Zavarzadeh and Morton conduct in this collection of nine essays what they call “hand-to-hand combat” with academic practice; poststructuralist writing and teaching, they say, are profoundly conservative forces that have not challenged humanist values and institutions, but affirmed them. Poststructuralists of all stripes have conspired with the old guard against the real threat to the status quo—revolutionary Marxism. Lenin lives. Death to Elvis studies. Furthermore, these radical/traditional theorists mask by their reforms (as liberals have always done) the operation of the powers that sent them: they support and replicate the capitalist structures of exploitation. The book’s title refers to the academy’s resistance to Marxist theory (the global understanding of capitalism): the dominant theory is antitheoretical.

In line with this dogma, the authors explicitly oppose participatory democracy, pluralism, close reading, pleasure, and innovation. Their version of Marxism—whose assumptions and ideals remain unexamined—gives no mind even to differing Marxists like Adorno, Althusser, Benjamin, or Jameson. They want revolution, not reform, and so castigate [End Page 934] organizations like Teachers for a Democratic Culture (TDC), which promote discussion about the profession, as running dogs. And in fact, in the Fall 1993 issue of their Democratic Culture Michael Sprinker professes a “betrayal of strict revolutionary principles” and suggests the left “forge alliances with liberal elements” (“What’s Left?”). Off with his head. The crisis in the curriculum, for instance, is not the result of intellectual developments but has been produced by capital: industry today needs workers with abstract thinking skills for high-tech jobs. Current curricular theories call either for moral truth (humanism), play (deconstruction), or political action (Marxism)—hence fashionable pedagogy (the second of these) aims to survive a challenge to the autonomous, participatory subject. But joy is consumerist; Greg Ulmer, for example, is taken to task for advocating the classroom as “textshop,” a playful place. Laughter is not transgressive, but the tool of common sense. In fact (citing Voloshinov [Bakhtin probably]), class struggle underlies aporia and slippage. The writing workshop takes another tack (but in coalition with the deconstructionists) and shores up the subject in a free creative space.

To make good their claims, the authors scrutinize institutional practice at the Syracuse University English department, where both teach, and (as representing an especially pure professionalism, presumably) at Duke programs. These readings remain abstract and repetitive. Syracuse’s innovative ETS curriculum, passed (they say) by a coalition of traditionalists and poststructuralists, draws their ire—the coalition excluded the authors’ alienist agenda. This appears to be partly true, though Zavarzadeh and Morton seem to exaggerate the coherence of that ideological union. But the particular texture of the curriculum, its advocates and detractors, is not the subject here—Zavarzadeh and Morton are interested in global, not local issues, and it’s useless from that perspective to discuss such minutiae.

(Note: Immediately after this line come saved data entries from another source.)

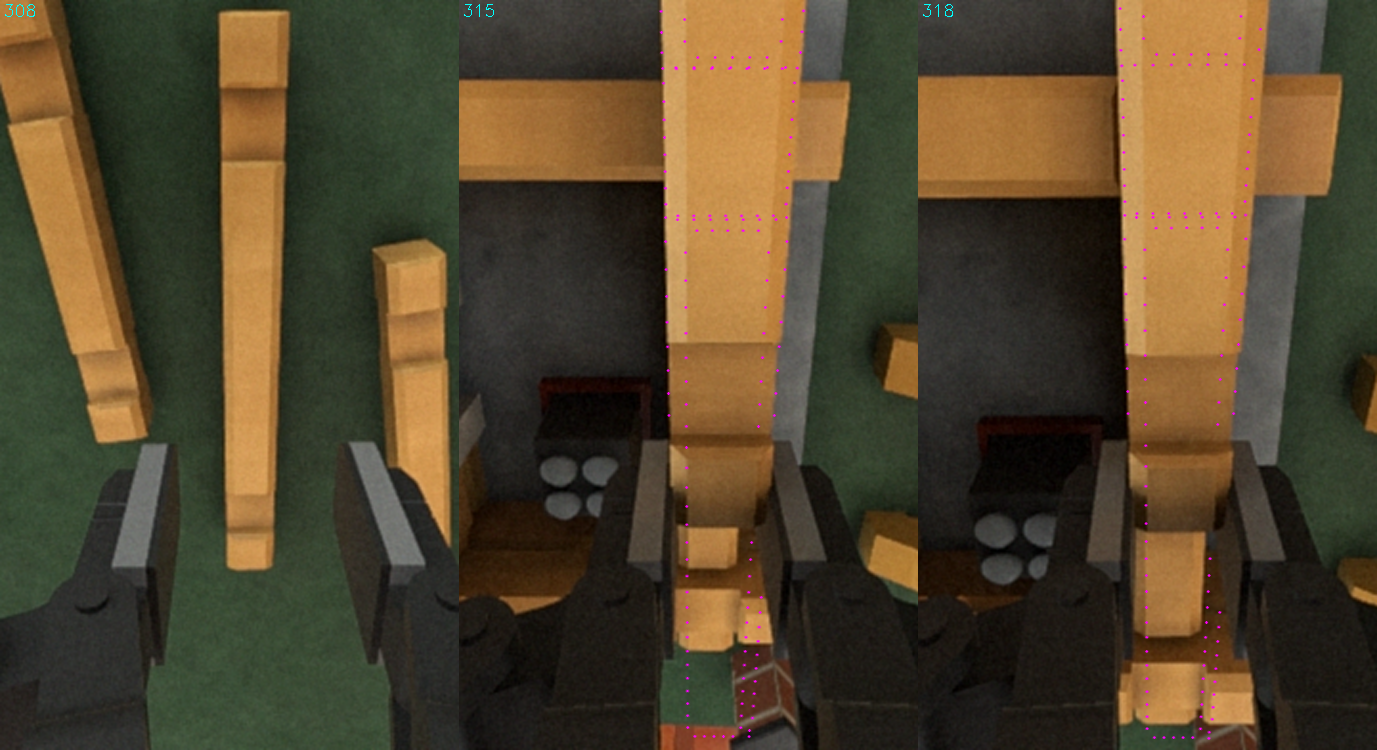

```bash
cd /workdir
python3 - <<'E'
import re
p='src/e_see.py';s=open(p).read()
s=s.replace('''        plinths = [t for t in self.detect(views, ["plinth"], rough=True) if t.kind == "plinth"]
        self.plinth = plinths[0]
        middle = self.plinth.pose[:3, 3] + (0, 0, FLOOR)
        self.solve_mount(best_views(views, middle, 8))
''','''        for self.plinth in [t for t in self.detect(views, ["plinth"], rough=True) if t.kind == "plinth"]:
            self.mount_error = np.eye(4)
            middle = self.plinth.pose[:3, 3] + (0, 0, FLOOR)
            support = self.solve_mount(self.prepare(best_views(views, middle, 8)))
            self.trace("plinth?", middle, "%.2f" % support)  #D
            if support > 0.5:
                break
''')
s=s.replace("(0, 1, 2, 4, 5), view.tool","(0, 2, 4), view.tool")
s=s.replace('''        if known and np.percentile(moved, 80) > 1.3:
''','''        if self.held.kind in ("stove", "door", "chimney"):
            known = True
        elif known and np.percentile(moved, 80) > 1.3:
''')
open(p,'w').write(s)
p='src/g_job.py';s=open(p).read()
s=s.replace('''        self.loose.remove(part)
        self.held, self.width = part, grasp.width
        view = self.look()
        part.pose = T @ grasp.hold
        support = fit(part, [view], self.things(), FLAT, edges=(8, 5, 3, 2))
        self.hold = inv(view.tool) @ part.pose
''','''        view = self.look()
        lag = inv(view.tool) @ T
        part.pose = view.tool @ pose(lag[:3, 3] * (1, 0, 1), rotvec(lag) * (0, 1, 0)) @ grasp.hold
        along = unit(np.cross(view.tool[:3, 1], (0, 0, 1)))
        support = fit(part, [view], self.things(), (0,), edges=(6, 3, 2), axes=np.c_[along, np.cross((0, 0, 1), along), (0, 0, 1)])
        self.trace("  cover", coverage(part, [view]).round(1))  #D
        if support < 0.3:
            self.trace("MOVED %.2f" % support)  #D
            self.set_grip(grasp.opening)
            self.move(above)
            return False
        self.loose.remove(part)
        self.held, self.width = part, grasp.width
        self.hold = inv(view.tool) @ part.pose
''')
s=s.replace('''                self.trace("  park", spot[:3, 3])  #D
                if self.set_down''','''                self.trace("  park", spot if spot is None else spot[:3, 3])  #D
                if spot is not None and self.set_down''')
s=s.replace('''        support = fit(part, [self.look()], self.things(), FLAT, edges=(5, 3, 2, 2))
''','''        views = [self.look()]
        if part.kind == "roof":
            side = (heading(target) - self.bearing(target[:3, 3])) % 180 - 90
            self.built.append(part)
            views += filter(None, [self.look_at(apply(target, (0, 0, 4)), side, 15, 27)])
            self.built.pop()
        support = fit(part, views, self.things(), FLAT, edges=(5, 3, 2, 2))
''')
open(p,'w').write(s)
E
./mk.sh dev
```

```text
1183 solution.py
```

Similarly, faculty at Duke are attacked one by one—for example, Barbara Smith, Jane Tompkins, Annabel Patterson, Frank Lentriccia, Stanley Fish, with others thrown in for spice (Foucault leads to pluralism)—but each is so much a caricature that the argument cannot persuade, only reaffirm conviction. Is it worth it to argue, for instance (in this context), against Lentriccia’s recent mystical essays, and to ignore his more influential work? These readings flatten their subjects and offer no elasticity, no possibility of engagment; they offer instead verbal violence, calling Gerald Graff a “collaborator,” [End Page 935...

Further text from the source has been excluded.